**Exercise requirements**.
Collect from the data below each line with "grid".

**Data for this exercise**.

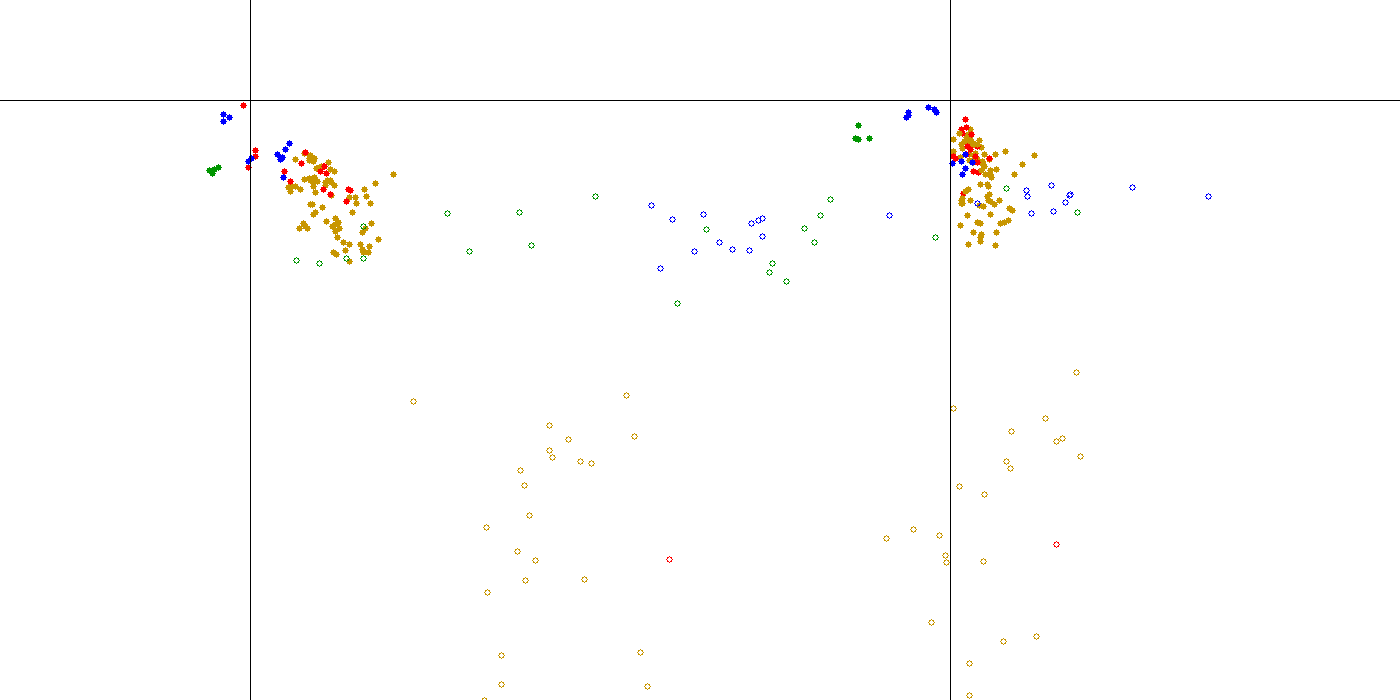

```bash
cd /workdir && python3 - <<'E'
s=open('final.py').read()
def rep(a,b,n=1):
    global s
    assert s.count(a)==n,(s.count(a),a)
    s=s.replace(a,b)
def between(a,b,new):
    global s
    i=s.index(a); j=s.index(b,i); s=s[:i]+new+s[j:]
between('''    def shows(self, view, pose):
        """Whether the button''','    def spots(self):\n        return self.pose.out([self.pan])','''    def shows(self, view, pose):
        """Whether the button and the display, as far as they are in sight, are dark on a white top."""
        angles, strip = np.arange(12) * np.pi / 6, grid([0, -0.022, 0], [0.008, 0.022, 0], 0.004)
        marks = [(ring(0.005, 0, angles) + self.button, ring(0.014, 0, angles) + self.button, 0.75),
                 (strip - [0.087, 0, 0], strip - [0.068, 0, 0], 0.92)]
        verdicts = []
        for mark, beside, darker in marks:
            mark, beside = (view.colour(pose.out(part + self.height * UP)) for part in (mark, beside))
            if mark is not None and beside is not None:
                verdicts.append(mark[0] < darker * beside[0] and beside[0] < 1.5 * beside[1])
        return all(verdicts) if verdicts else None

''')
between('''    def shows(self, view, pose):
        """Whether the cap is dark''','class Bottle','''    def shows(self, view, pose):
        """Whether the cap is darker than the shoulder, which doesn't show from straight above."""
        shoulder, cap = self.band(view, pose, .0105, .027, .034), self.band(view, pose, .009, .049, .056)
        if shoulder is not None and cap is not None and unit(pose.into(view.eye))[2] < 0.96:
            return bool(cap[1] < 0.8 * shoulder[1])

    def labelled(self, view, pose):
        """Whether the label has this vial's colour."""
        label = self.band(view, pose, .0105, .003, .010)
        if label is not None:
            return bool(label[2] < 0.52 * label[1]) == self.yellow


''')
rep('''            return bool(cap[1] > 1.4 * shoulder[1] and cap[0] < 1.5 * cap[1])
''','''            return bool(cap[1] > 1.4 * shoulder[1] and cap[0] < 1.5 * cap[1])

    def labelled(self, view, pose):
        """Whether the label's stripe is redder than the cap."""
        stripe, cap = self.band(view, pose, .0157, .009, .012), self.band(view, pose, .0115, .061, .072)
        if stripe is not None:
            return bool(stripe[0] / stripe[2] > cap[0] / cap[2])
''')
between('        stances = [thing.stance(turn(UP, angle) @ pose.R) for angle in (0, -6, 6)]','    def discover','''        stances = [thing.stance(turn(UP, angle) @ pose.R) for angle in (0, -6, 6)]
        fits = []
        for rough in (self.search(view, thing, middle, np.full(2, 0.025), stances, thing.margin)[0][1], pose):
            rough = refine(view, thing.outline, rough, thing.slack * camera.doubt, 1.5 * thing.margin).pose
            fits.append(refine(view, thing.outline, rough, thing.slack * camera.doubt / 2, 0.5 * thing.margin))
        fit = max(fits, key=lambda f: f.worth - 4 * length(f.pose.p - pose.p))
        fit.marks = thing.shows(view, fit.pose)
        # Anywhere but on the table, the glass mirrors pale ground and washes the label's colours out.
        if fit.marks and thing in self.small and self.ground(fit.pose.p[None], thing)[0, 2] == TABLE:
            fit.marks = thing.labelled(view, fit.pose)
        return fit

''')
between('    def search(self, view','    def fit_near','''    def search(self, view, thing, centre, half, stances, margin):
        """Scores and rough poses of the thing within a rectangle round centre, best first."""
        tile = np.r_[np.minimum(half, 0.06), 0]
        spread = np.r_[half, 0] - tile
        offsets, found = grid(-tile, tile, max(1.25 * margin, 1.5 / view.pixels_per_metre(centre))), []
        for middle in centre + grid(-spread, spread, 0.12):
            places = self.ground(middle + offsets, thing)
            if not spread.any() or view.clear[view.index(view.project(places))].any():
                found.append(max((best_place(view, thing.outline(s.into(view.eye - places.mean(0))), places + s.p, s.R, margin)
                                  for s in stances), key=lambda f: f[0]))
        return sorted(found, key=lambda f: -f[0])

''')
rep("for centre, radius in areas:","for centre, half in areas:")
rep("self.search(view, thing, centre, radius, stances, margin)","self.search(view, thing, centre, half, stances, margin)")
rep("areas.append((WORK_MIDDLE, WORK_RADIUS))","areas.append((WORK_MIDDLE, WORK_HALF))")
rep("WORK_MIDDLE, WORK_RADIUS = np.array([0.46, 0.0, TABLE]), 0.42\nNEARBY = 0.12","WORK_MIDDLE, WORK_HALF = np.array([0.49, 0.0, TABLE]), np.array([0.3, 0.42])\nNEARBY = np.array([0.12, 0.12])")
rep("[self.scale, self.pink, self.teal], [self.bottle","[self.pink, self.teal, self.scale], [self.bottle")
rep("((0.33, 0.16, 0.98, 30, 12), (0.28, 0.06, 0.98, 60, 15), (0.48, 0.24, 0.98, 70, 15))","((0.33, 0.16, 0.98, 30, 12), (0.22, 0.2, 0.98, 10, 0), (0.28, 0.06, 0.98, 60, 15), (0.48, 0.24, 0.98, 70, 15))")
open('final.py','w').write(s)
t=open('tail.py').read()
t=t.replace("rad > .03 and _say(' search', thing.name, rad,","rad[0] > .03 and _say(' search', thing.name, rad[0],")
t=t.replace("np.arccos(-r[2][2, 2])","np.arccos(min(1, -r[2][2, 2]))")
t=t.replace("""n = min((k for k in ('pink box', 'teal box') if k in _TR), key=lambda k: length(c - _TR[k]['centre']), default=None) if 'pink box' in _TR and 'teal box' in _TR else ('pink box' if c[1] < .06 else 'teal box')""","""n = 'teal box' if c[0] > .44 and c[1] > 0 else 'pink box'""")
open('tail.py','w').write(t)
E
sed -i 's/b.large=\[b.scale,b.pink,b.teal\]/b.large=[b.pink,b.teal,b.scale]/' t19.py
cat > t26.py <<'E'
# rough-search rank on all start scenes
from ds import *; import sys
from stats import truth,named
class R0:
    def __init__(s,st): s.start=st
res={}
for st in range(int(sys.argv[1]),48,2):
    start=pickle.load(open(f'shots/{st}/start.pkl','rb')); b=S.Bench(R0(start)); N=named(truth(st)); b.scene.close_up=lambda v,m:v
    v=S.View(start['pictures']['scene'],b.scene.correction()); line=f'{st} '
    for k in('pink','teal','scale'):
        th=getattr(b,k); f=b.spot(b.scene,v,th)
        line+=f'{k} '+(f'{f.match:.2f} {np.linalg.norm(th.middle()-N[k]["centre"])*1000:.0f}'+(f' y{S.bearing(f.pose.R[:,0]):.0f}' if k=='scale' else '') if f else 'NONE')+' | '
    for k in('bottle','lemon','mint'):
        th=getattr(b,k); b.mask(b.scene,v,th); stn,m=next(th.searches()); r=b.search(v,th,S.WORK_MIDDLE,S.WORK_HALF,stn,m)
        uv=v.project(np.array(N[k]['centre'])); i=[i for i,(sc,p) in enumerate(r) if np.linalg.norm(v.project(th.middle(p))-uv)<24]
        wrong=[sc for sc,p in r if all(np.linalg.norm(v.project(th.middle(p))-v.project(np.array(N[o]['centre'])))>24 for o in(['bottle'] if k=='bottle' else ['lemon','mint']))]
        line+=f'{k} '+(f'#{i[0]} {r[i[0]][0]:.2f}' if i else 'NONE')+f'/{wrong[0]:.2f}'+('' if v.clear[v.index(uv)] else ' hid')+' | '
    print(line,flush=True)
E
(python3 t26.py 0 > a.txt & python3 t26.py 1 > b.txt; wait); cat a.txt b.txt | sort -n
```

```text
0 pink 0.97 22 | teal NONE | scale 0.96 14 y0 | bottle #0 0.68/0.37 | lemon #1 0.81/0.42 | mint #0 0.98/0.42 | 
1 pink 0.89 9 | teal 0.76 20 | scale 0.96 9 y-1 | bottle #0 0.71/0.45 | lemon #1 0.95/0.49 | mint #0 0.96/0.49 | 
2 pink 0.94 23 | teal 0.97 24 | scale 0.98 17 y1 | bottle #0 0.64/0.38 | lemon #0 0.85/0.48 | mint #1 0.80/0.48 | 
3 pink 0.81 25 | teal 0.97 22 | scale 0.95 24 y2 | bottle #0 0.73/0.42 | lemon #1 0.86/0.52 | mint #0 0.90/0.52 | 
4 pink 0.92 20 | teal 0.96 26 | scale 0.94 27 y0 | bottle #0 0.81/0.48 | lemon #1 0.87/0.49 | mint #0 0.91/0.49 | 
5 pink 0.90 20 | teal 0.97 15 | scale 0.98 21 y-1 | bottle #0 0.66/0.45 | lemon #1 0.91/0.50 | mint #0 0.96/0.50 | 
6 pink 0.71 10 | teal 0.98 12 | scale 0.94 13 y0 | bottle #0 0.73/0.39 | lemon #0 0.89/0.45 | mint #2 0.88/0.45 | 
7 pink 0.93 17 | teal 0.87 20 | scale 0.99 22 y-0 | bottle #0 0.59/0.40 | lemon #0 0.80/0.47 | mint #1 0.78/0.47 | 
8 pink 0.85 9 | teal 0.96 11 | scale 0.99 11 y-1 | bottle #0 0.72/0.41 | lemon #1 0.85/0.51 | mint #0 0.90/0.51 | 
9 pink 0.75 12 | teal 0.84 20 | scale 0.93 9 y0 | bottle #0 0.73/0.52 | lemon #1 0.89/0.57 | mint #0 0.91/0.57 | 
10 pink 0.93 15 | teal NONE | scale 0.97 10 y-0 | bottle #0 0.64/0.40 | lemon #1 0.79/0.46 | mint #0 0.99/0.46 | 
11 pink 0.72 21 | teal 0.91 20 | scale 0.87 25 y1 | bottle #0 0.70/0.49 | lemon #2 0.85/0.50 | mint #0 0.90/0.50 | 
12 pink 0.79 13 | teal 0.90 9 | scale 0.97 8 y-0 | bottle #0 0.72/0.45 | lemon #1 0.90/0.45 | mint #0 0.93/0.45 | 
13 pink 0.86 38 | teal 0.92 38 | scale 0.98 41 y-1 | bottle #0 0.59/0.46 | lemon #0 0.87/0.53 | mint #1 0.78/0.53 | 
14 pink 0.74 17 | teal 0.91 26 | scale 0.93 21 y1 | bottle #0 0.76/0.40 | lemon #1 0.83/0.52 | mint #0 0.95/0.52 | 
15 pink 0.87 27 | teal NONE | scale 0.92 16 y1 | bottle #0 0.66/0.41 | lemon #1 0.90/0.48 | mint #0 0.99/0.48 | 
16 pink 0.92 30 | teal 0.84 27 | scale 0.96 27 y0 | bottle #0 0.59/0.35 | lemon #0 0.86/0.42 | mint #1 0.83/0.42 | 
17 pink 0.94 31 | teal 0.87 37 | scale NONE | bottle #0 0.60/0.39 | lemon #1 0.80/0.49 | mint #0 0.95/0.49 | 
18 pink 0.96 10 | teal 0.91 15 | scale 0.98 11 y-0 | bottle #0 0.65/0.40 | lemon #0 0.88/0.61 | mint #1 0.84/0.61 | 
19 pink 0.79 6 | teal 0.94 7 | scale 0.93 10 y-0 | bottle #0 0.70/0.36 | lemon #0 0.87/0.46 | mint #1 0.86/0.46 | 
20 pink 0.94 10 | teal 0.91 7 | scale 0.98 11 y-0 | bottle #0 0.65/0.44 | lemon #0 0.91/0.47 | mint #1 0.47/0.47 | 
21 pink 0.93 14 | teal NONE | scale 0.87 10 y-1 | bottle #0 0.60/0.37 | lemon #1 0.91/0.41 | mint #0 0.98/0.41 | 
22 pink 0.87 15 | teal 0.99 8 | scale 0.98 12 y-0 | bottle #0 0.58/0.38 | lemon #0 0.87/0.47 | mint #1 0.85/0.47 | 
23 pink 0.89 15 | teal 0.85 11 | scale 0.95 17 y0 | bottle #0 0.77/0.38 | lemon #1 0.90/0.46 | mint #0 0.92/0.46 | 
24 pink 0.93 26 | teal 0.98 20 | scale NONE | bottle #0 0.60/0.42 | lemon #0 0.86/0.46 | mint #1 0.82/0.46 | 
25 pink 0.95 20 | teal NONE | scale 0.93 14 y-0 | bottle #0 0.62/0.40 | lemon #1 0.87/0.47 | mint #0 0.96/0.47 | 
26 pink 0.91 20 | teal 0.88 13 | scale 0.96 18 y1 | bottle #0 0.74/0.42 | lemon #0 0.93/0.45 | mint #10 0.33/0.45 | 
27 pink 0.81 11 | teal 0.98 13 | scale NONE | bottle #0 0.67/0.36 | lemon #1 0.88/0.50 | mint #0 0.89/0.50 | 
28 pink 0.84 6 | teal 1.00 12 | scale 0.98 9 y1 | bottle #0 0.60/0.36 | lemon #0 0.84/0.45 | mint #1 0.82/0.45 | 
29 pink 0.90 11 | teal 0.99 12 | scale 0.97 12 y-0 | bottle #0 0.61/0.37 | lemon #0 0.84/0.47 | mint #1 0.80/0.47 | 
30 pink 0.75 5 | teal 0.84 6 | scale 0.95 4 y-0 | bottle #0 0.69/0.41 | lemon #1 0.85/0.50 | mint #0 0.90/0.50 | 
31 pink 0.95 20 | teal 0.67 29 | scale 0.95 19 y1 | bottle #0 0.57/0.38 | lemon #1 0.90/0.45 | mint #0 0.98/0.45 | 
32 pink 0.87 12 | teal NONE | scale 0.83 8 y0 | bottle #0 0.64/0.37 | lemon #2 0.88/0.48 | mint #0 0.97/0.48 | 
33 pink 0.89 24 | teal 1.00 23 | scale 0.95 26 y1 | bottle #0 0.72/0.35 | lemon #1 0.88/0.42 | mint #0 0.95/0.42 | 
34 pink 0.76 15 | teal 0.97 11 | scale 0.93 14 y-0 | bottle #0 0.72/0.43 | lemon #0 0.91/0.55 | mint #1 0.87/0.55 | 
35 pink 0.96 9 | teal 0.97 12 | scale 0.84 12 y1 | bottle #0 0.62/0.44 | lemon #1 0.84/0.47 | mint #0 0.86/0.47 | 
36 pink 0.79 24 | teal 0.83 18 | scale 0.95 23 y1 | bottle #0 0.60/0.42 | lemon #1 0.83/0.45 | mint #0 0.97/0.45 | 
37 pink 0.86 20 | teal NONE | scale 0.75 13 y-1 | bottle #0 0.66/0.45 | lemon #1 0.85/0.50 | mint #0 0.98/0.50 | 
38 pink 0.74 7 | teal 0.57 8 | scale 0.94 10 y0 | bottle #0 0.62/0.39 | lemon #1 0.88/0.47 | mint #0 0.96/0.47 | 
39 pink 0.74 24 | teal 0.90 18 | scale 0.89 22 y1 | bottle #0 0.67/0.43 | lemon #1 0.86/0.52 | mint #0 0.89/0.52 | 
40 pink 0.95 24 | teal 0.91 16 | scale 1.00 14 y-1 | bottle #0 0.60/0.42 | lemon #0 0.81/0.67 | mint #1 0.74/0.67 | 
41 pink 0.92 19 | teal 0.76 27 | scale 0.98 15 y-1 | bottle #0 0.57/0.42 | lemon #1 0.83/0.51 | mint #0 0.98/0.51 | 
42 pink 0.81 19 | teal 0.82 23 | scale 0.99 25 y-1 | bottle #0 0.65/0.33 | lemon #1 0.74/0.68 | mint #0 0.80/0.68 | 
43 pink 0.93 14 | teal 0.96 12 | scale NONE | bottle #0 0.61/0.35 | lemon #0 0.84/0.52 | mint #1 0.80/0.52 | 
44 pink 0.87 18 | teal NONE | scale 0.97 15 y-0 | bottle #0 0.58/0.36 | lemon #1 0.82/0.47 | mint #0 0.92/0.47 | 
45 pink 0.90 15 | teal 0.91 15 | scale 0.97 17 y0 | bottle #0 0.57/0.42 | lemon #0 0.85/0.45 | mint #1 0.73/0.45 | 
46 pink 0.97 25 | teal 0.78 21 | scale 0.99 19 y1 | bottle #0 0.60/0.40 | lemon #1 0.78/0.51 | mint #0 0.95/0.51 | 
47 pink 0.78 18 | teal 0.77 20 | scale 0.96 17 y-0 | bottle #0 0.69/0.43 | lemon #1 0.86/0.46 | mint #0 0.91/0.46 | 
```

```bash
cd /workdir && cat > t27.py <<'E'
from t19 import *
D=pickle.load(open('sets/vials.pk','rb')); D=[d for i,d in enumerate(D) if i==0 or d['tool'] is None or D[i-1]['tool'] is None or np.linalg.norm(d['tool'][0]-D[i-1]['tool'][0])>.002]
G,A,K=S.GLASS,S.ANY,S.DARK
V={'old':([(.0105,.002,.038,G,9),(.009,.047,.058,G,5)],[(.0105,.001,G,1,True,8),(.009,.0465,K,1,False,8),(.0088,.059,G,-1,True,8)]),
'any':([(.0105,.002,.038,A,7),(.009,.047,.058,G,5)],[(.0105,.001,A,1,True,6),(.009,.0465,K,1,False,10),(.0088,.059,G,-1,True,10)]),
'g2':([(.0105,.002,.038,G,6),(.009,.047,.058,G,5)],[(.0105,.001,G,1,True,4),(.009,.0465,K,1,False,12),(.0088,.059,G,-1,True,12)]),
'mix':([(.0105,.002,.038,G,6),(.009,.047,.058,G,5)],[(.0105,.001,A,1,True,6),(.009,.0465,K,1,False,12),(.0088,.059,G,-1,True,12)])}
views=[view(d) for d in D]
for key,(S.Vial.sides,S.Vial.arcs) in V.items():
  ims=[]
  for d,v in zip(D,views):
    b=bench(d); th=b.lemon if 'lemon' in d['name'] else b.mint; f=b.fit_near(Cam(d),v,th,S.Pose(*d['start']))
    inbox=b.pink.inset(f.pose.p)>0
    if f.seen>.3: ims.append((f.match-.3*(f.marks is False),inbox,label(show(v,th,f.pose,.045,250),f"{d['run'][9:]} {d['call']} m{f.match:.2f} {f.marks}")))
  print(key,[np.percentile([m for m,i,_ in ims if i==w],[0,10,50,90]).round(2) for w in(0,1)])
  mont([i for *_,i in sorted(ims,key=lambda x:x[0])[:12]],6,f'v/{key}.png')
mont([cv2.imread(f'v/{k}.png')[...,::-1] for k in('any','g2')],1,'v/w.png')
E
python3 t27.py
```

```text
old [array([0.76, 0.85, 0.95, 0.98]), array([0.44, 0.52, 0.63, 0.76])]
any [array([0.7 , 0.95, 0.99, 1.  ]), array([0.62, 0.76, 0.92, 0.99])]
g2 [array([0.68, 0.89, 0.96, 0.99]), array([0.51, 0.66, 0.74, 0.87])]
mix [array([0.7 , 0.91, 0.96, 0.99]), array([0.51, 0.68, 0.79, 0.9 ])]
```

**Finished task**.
        angles, strip = np.arange(12) * np.pi / 6, grid([0, -0.022, 0], [0.008, 0.022, 0], 0.004)
        offsets, found = grid(-tile, tile, max(1.25 * margin, 1.5 / view.pixels_per_metre(centre))), []
        for middle in centre + grid(-spread, spread, 0.12):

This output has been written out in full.